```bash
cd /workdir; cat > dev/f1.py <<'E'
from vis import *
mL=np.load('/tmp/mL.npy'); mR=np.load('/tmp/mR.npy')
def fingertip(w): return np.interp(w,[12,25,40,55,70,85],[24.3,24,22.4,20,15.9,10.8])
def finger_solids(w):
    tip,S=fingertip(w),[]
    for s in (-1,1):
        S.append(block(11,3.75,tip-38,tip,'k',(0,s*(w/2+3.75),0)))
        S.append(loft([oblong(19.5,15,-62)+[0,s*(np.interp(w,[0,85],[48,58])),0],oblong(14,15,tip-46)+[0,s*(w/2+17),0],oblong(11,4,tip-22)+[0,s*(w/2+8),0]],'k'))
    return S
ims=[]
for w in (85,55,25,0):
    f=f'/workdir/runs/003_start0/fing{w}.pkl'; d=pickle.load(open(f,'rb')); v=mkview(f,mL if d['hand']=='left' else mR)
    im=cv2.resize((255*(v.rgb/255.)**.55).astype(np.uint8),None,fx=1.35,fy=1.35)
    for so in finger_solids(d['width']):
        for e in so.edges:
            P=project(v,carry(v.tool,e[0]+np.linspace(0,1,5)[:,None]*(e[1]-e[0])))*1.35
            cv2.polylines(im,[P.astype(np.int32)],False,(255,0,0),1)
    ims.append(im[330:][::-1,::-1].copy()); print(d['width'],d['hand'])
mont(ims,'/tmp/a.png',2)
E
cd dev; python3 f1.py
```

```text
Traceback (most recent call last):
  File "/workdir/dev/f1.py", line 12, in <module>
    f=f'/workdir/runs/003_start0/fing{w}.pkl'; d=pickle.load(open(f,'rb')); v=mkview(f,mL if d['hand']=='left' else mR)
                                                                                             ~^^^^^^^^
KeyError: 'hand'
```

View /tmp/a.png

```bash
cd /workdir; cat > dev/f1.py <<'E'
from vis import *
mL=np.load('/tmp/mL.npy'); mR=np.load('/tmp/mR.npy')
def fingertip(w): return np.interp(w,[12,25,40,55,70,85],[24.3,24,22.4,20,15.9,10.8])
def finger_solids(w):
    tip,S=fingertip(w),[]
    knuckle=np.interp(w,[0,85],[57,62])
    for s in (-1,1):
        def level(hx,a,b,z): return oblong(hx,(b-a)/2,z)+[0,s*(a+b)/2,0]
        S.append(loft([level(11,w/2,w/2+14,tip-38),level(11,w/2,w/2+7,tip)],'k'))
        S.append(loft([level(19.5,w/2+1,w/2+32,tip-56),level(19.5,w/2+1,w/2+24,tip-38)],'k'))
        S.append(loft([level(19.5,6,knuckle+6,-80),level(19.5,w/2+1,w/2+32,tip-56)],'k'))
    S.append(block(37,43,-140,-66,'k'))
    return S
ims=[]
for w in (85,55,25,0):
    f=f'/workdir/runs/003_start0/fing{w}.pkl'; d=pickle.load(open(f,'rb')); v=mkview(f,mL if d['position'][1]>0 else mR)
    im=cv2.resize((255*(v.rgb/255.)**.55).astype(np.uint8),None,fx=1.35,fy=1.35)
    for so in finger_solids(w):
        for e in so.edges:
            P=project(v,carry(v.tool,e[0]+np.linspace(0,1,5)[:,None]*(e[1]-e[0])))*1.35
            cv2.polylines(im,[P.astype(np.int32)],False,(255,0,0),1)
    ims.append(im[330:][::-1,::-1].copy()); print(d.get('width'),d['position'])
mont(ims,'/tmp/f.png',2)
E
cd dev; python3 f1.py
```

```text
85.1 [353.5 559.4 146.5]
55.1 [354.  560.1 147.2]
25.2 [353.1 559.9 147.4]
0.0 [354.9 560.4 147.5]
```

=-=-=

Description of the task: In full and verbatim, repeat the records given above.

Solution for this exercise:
```bash
cd /workdir; cat > dev/f1.py <<'E'
from vis import *
mL=np.load('/tmp/mL.npy'); mR=np.load('/tmp/mR.npy')
def fingertip(w): return np.interp(w,[12,25,40,55,70,85],[24.3,24,22.4,20,15.9,10.8])
def finger_solids(w):
    tip,S=fingertip(w),[]
    for s in (-1,1):
        S.append(block(11,3.75,tip-38,tip,'k',(0,s*(w/2+3.75),0)))
        S.append(loft([oblong(19.5,15,-62)+[0,s*(np.interp(w,[0,85],[48,58])),0],oblong(14,15,tip-46)+[0,s*(w/2+17),0],oblong(11,4,tip-22)+[0,s*(w/2+8),0]],'k'))
    return S
ims=[]
for w in (85,55,25,0):
    f=f'/workdir/runs/003_start0/fing{w}.pkl'; d=pickle.load(open(f,'rb')); v=mkview(f,mL if d['hand']=='left' else mR)
    im=cv2.resize((255*(v.rgb/255.)**.55).astype(np.uint8),None,fx=1.35,fy=1.35)
    for so in finger_solids(d['width']):
        for e in so.edges:
            P=project(v,carry(v.tool,e[0]+np.linspace(0,1,5)[:,None]*(e[1]-e[0])))*1.35
            cv2.polylines(im,[P.astype(np.int32)],False,(255,0,0),1)
    ims.append(im[330:][::-1,::-1].copy()); print(d['width'],d['hand'])
mont(ims,'/tmp/a.png',2)
E
cd dev; python3 f1.py
```

```text
Traceback (most recent call last):
  File "/workdir/dev/f1.py", line 12, in <module>
    f=f'/workdir/runs/003_start0/fing{w}.pkl'; d=pickle.load(open(f,'rb')); v=mkview(f,mL if d['hand']=='left' else mR)
                                                                                             ~^^^^^^^^
KeyError: 'hand'
```

View /tmp/a.png

```bash
cd /workdir; cat > dev/f1.py <<'E'
from vis import *
mL=np.load('/tmp/mL.npy'); mR=np.load('/tmp/mR.npy')
def fingertip(w): return np.interp(w,[12,25,40,55,70,85],[24.3,24,22.4,20,15.9,10.8])
def finger_solids(w):
    tip,S=fingertip(w),[]
    knuckle=np.interp(w,[0,85],[57,62])
    for s in (-1,1):
        def level(hx,a,b,z): return oblong(hx,(b-a)/2,z)+[0,s*(a+b)/2,0]
        S.append(loft([level(11,w/2,w/2+14,tip-38),level(11,w/2,w/2+7,tip)],'k'))
        S.append(loft([level(19.5,w/2+1,w/2+32,tip-56),level(19.5,w/2+1,w/2+24,tip-38)],'k'))
        S.append(loft([level(19.5,6,knuckle+6,-80),level(19.5,w/2+1,w/2+32,tip-56)],'k'))
    S.append(block(37,43,-140,-66,'k'))
    return S
ims=[]
for w in (85,55,25,0):
    f=f'/workdir/runs/003_start0/fing{w}.pkl'; d=pickle.load(open(f,'rb')); v=mkview(f,mL if d['position'][1]>0 else mR)
    im=cv2.resize((255*(v.rgb/255.)**.55).astype(np.uint8),None,fx=1.35,fy=1.35)
    for so in finger_solids(w):
        for e in so.edges:
            P=project(v,carry(v.tool,e[0]+np.linspace(0,1,5)[:,None]*(e[1]-e[0])))*1.35
            cv2.polylines(im,[P.astype(np.int32)],False,(255,0,0),1)
    ims.append(im[330:][::-1,::-1].copy()); print(d.get('width'),d['position'])
mont(ims,'/tmp/f.png',2)
E
cd dev; python3 f1.py
```

```text
85.1 [353.5 559.4 146.5]
55.1 [354.  560.1 147.2]
25.2 [353.1 559.9 147.4]
0.0 [354.9 560.4 147.5]
```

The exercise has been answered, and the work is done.